Acrylic on wood. 30” x 34” (2012).

 

At the same time, the female figures now appear whole, absorbed in their inner world as in “I Was Born with a Woman’s Star” or strong and supportive, as in “Daughters of the Mountain.” “The life I live and what I do is not mine,” says Martivón. “It is a product of other women who came before me, who have lived, and whom I have read, who are in my DNA, who spin, who float, to whom I aspire, and who inspire me, and so they form me, that little grain of sand that contains infinity. Humbly, we harbor the traces of many people, of much history.”

For Martivón Galindo art has been a form of therapy, a way back from the violence and fragmentation of her childhood and youth into the woman she has become. “I always tried to find a way to heal the brokenness in order to become a whole person. This desire to integrate myself has fueled the constant search for my truth,” she says.

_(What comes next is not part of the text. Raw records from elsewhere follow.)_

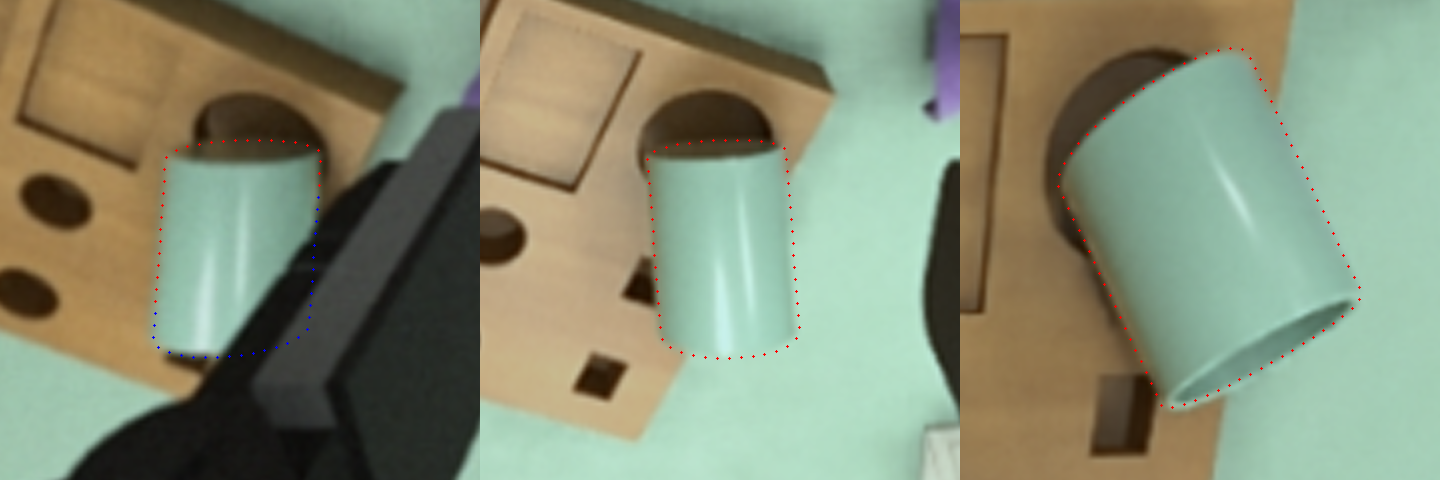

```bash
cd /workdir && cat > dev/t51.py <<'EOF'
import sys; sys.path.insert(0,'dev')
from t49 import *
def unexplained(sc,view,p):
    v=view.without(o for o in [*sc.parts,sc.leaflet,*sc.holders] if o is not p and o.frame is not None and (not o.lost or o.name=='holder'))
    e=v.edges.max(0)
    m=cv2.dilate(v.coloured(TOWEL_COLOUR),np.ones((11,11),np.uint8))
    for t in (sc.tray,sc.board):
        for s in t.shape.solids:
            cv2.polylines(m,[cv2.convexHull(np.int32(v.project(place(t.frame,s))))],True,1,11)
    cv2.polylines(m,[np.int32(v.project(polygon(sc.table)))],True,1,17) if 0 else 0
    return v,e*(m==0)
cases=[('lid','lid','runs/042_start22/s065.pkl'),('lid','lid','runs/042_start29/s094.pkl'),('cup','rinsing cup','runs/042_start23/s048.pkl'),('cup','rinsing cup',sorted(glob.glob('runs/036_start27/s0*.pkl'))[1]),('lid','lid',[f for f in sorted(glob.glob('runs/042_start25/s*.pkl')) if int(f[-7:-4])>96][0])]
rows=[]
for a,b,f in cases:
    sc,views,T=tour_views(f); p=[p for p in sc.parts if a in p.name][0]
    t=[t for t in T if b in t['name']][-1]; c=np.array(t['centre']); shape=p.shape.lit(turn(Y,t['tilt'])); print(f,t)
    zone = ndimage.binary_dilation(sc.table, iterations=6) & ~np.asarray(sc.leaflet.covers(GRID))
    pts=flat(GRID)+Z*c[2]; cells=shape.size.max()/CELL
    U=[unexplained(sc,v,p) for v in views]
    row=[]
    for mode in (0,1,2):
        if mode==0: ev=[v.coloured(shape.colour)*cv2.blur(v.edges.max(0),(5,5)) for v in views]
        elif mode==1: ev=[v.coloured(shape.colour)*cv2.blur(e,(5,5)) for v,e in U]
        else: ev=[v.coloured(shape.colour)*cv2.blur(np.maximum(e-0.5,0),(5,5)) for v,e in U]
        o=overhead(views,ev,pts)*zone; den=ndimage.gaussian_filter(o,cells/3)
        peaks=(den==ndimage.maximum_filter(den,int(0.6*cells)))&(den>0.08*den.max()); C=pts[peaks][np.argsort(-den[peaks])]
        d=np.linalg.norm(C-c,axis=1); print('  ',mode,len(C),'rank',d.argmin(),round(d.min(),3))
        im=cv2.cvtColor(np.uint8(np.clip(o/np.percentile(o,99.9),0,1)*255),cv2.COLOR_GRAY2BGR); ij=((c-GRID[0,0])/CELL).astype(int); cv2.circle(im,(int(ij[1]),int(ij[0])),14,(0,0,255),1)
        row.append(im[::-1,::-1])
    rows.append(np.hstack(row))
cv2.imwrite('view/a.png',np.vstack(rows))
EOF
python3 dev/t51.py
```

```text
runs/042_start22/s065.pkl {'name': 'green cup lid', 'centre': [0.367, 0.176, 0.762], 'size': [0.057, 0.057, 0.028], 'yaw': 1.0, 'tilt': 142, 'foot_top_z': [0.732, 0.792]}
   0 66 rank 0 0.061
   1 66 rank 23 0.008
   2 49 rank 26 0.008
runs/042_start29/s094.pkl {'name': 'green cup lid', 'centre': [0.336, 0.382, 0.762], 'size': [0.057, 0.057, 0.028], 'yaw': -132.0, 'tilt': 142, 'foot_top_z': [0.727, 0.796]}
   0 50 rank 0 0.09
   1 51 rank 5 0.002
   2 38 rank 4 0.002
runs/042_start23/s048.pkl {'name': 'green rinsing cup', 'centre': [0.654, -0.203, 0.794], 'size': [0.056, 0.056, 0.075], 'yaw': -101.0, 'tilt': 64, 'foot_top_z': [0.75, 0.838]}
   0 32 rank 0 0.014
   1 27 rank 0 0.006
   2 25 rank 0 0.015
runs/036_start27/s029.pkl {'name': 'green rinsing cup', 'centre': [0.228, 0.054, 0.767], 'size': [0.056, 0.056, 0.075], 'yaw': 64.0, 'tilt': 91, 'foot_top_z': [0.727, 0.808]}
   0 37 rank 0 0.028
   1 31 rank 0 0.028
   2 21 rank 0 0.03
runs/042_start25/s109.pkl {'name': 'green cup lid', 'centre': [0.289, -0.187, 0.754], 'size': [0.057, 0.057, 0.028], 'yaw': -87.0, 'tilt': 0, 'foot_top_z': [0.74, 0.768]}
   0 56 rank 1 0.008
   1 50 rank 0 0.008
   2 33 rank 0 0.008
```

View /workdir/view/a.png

In the last few years, while she experiments with small collage-based pieces, which she calls “Bed Pieces,” Martivón has embarked on a reflection about death and her identity, but it is a joyful reflection. She has discovered that as she leaves behind material things, she integrates herself in the ONE that is all, the universe. The beautiful monotype “Disintegrating” evokes this experience to perfection. The anguish from her beginnings has disappeared. The female figure, in bright red, with hair floating in a blaze of energy, with eyes closed in a calm meditation, seems to dissolve into the nourishing background of softly blurred greens and yellows. Both, woman and space, melt into one another, like boundless universal energy.

 

 

Disintegrating.
Monotype. 22” x 30” (2017).

 

Martivón Galindo still belongs to two worlds, but she has found peace through the transformative power of art.

 

TRANSFORMATION

I was born with the star
of a woman

I grew up with a vine
without knowing

I pulled, I built, I drank
and I consented

From my chest I made
a big drum

I played, I beat, yelling
I am song

I became an off-season
scent

Silk, lace, veil
I was love

But they opened me in half
from the forehead to the flower

My drum broken into pieces
erased my colorful star

Lace they detached
yesterday the myth escaped

Pulverized proton
I exploded

But I return made of energy
and I always am

 

 

About the author:

Isidra Mencos has a Doctorate in Spanish and Latin American Contemporary Literature from the University of California, Berkeley, where she taught Spanish language, literature, culture and creative writing for twelve years. Her essays have appeared in The Penmen Review, Front Porch Journal, and Chicago Quarterly Review, and in online journals like The Huffington Post and Wisdom Well. Her essay “My Books and I” was listed as a Notable Essay in the Best American Essays anthology, 2019. Her memoir “The Conquest of Pleasure” will come out Fall 2022 at She Writes Press.

 

About the artist:

Salvadoran artist and longtime resident of San Francisco Martivon Galindo has exhibited in the United States, El Salvador and Japan. She has dedicated her artistic career to representing the effects of gender violence and social injustice, while also dipping into her subconscious for integration with a higher reality. Having been a victim of violence herself in El Salvador, Galindo’s work is a necessary reminder of the crimes perpetrated by those in power against those who are powerless.